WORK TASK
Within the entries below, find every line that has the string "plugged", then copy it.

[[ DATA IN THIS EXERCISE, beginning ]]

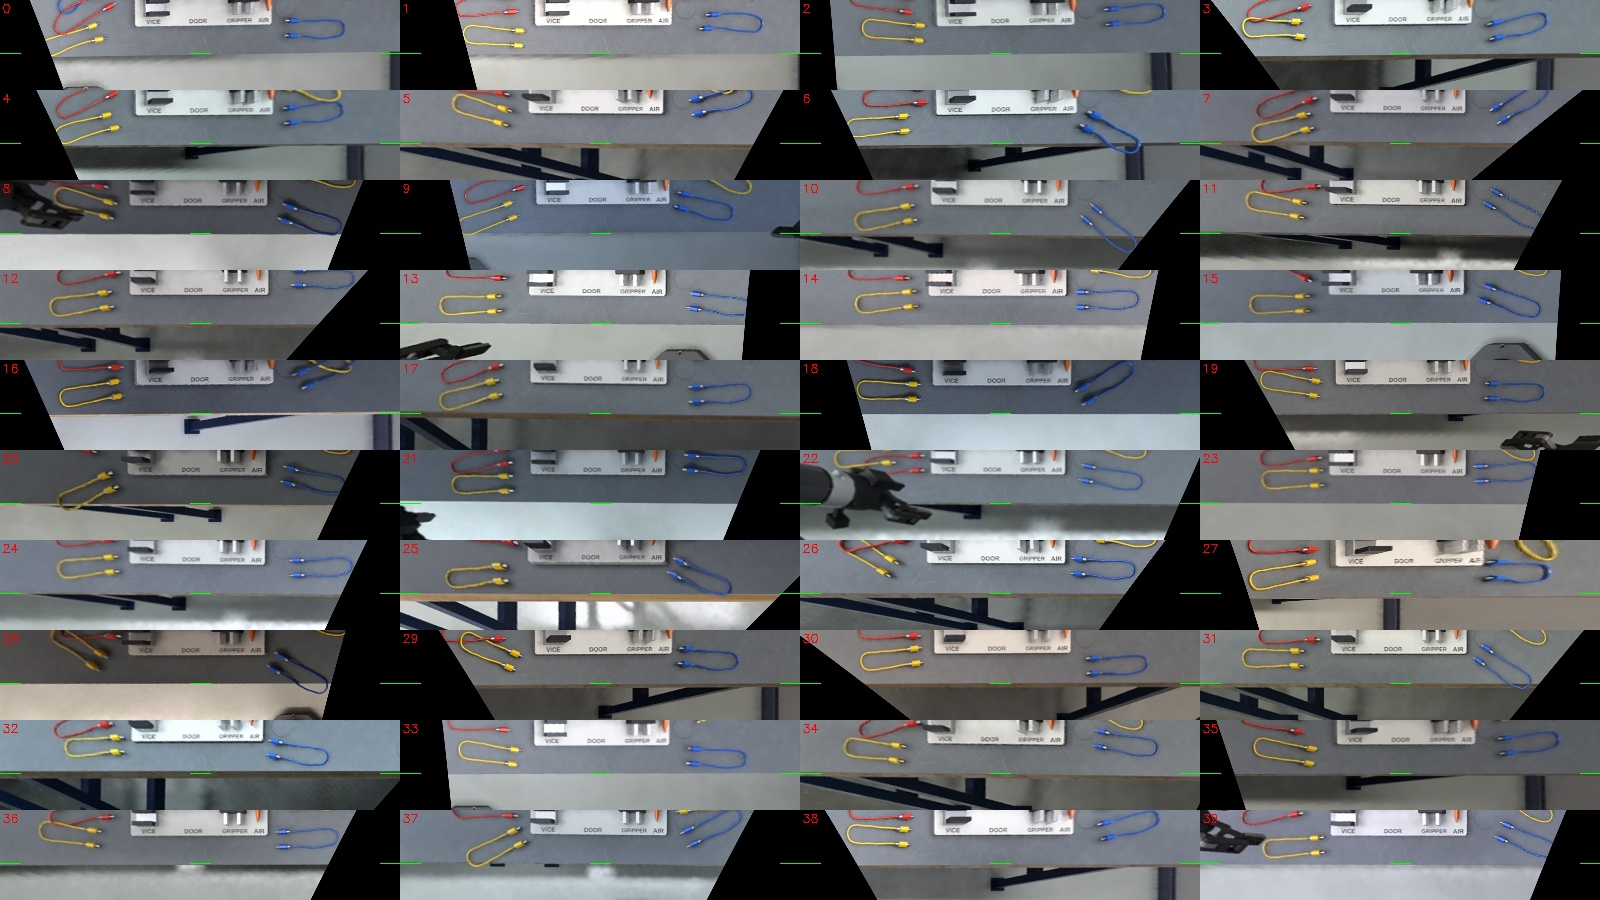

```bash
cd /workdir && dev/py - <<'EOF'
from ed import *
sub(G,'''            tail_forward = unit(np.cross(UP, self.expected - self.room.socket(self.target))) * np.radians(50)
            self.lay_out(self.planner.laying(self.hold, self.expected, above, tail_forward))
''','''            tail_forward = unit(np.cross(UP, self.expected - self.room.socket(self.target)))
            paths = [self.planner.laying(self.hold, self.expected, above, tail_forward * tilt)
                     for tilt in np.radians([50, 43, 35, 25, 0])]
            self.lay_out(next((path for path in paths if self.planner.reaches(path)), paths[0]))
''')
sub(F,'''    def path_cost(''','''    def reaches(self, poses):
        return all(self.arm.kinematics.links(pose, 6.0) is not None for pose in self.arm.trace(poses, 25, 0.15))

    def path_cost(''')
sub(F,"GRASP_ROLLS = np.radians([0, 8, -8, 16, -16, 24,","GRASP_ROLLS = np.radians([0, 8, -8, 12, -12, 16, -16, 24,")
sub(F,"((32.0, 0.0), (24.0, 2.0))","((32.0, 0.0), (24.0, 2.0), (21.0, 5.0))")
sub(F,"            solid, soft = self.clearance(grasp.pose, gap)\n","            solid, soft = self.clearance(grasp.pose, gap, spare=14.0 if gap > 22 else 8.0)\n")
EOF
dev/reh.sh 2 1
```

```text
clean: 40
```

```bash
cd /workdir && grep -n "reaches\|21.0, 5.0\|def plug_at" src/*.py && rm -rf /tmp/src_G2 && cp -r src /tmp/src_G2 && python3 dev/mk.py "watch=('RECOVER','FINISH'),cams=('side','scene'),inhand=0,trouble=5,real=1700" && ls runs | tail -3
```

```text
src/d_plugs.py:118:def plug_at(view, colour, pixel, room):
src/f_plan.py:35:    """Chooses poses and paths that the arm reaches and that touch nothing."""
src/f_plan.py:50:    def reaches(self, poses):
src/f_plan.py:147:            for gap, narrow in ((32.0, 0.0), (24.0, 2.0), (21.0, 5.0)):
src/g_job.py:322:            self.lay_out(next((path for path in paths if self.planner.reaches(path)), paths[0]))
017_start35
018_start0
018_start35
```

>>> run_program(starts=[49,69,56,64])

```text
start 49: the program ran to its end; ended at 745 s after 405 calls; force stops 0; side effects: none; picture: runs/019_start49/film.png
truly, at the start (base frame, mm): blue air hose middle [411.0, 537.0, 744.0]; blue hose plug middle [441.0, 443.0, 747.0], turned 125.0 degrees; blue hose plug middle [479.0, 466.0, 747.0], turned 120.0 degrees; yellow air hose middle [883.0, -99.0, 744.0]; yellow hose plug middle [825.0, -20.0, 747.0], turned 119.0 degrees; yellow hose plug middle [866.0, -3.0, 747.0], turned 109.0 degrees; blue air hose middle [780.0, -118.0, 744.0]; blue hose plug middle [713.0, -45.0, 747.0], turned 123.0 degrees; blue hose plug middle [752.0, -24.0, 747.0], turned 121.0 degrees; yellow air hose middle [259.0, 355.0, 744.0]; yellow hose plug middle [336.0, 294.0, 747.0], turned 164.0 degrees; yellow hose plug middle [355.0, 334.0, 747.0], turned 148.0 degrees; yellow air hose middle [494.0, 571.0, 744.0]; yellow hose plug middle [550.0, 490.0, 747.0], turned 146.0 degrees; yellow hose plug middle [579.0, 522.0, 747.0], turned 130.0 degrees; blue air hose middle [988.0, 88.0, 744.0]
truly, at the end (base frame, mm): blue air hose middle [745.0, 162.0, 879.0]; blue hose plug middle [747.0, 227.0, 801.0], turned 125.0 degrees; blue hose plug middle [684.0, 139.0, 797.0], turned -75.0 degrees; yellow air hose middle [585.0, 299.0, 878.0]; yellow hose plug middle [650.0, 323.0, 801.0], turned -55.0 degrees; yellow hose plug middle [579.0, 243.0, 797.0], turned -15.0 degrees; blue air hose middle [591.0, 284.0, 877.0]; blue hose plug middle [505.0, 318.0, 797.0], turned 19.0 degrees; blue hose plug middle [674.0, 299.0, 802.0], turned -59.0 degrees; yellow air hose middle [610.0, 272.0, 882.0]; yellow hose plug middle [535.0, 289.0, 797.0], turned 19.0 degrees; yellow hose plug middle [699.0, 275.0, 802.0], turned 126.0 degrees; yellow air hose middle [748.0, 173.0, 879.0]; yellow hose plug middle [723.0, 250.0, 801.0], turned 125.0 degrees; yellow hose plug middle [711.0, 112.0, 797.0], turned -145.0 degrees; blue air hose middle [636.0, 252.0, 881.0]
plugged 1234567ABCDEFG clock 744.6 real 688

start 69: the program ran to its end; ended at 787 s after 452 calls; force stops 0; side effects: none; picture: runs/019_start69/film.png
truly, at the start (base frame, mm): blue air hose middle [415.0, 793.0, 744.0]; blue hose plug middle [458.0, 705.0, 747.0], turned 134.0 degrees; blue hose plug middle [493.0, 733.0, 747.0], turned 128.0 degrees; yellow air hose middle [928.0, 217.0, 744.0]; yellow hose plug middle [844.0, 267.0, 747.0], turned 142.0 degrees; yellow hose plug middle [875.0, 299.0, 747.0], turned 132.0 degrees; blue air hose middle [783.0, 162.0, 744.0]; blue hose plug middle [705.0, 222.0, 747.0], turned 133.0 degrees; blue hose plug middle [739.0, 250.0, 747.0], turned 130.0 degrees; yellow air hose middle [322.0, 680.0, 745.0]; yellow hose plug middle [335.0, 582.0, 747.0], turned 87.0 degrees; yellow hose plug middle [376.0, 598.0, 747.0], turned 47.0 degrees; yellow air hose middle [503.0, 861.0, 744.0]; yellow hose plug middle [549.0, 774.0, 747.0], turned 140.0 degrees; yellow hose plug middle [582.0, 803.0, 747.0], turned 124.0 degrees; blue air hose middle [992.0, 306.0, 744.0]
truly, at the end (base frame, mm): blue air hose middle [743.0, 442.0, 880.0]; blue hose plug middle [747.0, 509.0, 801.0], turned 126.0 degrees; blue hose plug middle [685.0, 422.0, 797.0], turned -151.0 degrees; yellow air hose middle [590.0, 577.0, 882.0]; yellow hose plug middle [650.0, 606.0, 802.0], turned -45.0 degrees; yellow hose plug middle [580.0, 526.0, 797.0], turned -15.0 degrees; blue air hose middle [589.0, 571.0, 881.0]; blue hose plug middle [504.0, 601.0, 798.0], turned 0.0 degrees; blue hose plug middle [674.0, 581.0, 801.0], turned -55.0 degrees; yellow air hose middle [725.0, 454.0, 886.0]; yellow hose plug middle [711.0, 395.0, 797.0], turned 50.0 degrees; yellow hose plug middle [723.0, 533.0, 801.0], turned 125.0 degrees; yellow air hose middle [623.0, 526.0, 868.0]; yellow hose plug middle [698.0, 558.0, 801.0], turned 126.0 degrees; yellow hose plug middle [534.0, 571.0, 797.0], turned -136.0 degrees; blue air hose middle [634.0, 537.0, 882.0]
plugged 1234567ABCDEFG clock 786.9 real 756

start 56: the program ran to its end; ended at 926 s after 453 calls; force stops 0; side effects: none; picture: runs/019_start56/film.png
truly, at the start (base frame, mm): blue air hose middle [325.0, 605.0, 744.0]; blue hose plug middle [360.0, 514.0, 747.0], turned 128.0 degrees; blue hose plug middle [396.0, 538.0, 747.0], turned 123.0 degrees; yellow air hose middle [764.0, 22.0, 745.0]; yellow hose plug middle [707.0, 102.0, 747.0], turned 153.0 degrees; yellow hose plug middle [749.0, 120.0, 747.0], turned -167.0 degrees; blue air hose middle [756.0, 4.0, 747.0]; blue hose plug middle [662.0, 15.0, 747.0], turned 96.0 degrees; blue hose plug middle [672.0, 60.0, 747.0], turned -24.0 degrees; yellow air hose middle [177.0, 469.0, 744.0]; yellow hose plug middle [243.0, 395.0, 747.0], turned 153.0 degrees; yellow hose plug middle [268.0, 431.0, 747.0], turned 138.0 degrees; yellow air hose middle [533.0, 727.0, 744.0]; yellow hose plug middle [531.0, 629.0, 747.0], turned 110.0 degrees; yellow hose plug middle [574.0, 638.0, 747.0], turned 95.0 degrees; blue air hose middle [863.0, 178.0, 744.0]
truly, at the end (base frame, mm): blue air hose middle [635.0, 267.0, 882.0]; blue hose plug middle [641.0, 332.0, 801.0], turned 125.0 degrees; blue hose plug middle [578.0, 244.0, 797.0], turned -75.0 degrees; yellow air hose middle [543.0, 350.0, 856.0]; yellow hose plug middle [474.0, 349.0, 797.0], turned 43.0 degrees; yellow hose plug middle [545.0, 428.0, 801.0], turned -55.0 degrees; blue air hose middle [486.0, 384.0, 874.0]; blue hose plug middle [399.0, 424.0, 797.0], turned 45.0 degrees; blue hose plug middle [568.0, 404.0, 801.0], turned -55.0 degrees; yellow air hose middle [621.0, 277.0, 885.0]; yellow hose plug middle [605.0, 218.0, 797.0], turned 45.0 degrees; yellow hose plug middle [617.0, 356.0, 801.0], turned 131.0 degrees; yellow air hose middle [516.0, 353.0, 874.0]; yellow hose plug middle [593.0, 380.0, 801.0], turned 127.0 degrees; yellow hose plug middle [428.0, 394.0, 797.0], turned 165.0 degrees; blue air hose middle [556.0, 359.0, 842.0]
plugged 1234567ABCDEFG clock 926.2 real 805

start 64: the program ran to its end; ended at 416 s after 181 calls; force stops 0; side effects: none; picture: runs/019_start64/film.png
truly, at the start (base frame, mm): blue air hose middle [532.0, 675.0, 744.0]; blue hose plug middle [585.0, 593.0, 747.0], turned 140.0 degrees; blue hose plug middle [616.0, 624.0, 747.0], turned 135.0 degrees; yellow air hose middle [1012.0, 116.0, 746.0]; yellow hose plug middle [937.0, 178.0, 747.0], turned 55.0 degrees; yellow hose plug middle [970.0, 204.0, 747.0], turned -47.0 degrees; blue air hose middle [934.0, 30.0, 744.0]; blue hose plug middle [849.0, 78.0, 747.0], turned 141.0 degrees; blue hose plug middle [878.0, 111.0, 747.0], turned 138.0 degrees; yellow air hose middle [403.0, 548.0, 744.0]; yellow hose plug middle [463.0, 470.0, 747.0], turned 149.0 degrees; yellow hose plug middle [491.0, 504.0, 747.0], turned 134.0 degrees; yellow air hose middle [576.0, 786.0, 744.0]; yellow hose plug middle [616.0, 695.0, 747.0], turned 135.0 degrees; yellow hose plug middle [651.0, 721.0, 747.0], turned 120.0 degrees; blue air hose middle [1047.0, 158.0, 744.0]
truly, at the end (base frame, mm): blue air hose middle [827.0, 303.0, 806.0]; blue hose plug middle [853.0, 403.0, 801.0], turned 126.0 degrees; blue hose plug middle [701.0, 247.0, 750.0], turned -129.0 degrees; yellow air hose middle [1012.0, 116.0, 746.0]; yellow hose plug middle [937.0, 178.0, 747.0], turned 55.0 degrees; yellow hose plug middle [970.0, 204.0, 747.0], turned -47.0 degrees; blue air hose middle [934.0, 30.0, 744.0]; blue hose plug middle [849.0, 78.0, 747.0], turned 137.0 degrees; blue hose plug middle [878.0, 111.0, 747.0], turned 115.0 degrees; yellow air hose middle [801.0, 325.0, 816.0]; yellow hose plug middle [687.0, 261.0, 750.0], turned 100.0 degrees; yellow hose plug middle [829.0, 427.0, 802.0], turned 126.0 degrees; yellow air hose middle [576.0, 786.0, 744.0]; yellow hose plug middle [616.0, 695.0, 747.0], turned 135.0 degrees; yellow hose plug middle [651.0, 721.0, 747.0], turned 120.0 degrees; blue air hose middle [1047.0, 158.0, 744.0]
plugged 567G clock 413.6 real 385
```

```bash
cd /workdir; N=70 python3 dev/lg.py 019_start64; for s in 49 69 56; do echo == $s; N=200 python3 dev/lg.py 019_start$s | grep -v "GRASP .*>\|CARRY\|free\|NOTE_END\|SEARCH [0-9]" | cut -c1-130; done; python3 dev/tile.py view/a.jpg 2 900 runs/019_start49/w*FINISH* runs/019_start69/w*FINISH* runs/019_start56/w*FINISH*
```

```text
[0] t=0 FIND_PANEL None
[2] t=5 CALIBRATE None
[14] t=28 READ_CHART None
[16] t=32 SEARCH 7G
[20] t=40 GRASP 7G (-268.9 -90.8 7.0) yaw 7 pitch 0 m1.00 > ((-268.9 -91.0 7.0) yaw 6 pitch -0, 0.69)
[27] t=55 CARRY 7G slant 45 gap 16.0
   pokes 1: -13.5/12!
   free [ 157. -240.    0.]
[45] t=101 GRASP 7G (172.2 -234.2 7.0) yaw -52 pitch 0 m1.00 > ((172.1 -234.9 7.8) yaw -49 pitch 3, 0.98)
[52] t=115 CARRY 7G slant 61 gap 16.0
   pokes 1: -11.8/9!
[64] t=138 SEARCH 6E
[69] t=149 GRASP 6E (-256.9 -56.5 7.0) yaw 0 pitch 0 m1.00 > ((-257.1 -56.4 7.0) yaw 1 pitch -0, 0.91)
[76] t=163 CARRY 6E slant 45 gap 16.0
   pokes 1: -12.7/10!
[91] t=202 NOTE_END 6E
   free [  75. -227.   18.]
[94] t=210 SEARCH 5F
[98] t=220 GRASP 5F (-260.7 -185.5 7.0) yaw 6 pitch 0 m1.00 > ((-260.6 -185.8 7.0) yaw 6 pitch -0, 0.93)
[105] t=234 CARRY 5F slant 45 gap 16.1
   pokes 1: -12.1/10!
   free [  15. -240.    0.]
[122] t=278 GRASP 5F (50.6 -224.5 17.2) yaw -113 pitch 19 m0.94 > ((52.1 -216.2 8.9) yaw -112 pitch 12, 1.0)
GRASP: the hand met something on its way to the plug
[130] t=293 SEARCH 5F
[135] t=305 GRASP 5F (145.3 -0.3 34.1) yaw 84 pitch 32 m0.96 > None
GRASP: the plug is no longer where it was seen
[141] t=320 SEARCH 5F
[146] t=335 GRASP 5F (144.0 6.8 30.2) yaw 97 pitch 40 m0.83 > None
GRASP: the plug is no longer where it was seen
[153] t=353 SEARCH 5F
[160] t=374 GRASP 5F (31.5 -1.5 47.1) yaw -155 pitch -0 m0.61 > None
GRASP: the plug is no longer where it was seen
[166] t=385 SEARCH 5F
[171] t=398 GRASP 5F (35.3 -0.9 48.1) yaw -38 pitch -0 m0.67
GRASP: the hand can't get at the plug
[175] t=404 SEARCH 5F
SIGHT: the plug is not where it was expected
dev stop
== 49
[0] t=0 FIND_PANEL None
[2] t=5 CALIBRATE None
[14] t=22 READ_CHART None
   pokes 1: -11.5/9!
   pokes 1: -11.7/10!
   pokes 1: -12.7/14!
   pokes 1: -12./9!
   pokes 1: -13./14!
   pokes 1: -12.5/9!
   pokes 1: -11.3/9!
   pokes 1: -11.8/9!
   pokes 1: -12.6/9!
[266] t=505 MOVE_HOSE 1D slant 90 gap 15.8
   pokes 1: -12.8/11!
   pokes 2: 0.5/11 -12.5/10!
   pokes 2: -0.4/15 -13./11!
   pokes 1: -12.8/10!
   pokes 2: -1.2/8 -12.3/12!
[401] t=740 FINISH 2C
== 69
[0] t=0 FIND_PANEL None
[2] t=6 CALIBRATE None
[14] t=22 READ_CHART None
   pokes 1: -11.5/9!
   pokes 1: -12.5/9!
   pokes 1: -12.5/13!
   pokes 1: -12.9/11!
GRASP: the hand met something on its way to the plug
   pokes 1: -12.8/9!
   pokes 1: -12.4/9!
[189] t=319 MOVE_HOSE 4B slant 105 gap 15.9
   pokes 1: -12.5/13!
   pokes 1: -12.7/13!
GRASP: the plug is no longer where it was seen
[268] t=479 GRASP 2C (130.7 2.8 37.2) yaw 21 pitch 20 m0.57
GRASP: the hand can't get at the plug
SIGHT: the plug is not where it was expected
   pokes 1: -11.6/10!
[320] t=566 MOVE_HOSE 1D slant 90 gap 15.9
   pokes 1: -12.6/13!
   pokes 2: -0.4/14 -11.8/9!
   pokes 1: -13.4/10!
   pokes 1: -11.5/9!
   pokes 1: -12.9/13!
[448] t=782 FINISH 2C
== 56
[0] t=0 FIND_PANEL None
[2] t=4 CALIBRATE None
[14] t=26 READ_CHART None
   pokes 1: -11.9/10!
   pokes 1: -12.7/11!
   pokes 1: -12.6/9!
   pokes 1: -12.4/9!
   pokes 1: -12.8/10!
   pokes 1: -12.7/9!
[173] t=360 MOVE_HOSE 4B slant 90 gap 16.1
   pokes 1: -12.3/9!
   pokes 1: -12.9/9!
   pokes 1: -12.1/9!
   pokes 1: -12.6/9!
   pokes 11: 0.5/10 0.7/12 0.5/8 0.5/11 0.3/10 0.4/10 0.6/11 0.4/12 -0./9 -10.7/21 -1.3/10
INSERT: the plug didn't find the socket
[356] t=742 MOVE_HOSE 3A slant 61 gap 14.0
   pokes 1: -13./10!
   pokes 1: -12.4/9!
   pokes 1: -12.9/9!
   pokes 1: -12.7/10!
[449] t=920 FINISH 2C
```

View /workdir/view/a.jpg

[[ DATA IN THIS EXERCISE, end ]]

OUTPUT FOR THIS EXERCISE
plugged 1234567ABCDEFG clock 744.6 real 688
plugged 1234567ABCDEFG clock 786.9 real 756
plugged 1234567ABCDEFG clock 926.2 real 805
plugged 567G clock 413.6 real 385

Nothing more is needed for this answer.